The heart of the case revolves around violations of FINRA Rule 3110, which requires firms to establish comprehensive supervisory systems to ensure compliance with laws and regulations. These regulations are not merely boxes to be checked—they are essential guardrails designed to protect investors from harm, whether intentional or inadvertent.

  • Product Suitability Assessments: Smith did not ensure the ETNs were a good fit for his clients’ risk tolerance and investment objectives.
  • Risk Concentration Monitoring: There were inadequate controls in place to monitor concentrated positions in these volatile products.
  • Customer Investment Profile Alignment: The holding strategy did not align with most customers’ investment profiles, exposing them to unforeseen losses.
  • Strategy Implementation Procedures: The process of developing and rolling out the ETN strategy lacked essential oversight and testing, according to FINRA findings.

In the broader context of Rule 3110, deficiencies in these areas can have dire consequences not just for the individual investor, but also for a firm’s reputation and legal standing.

Financial Advisor Misconduct: A Broader Challenge

The risks of investment fraud or poor advisor guidance are an ongoing concern. According to FINRA statistics, approximately 8% of financial advisors have at least one disclosure event on their record, ranging from customer complaints and regulatory findings to outright fraud. Alarmingly, a 2020 Forbes report analyzed some of the worst—and costliest—investment advice given in recent years, attributing billions in consumer losses to improper guidance and product misrepresentations.
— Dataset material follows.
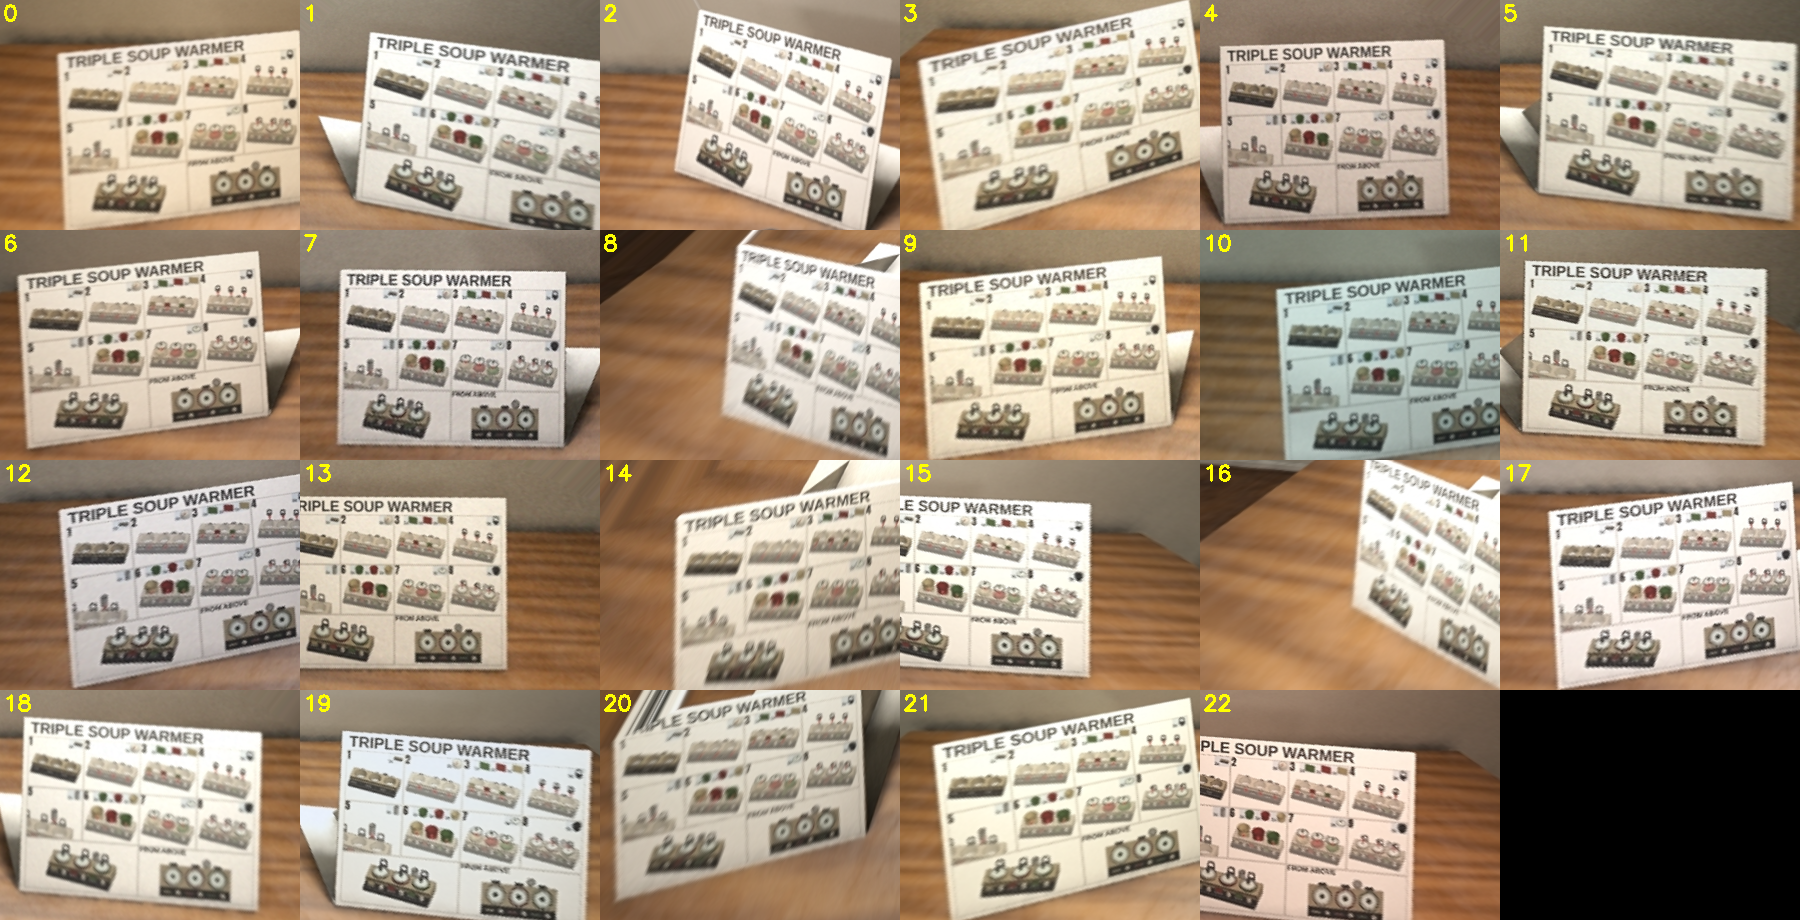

Common areas of concern include:

  • Misrepresentation of risk or return potential
  • Recommending products not aligned with a client’s goals or tolerance
  • Failure to diversify or properly supervise investment accounts
  • Poor communication or lack of adequate disclosure

This industry-wide context underscores the importance of proper due diligence—both by firms in supervising their representatives and by investors seeking to verify their advisor’s record through tools like FINRA’s BrokerCheck.

Regulatory Sanctions and Consequences

The outcome of FINRA’s investigation into Raymond Smith was both direct and far-reaching. The disciplinary action resulted in:

  • $15,000 fine: Levied as a penalty for the suite of supervisory failures and unsuitable recommendations.
  • Six-month suspension from all capacities: During this period, Smith is prohibited from acting in any role associated with securities activities.
  • $1.1 million in settled customer disputes: Settlements were paid as restitution to investors adversely impacted by the ETN strategy.
  • Mandatory procedural reforms: Smith Brown & Groover is required to revise and strengthen its internal supervisory procedures to ensure future compliance.

Lessons for Investors and the Industry

For the industry, this case is a stark reminder that professional experience and credentials alone are not enough. Effective advisory services depend upon continuous education, robust supervisory frameworks, and steadfast adherence to ethical guidelines.

For investors, the strongest defense is knowledge. Understanding product details, questioning recommendations, and using watchdog resources like BrokerCheck and consumer advocacy sites is paramount.

Warren Buffett‘s popular advice rings as true as ever: “The best investor is a well-informed investor.” As financial products grow in complexity, diligence and transparency must become the norm rather than the exception. Investors should never hesitate to ask questions about the risks, suitability, and rationale behind any investment recommendation.

How to Protect Yourself

Action Step Benefit
Check disciplinary history Identify advisors with previous complaints or regulatory actions.
Review product documentation Ensure you understand the risk, fees, and purpose of each investment.
Request clarity Insist on clear explanations if a product or strategy seems complicated or unfamiliar.
Get a second opinion Consult more than one advisor or independent resource for big financial decisions.

Cases like Raymond Smith serve as an instructive example: it’s never been more important for investors to stay engaged, ask the right questions, and take an active role in their financial journey.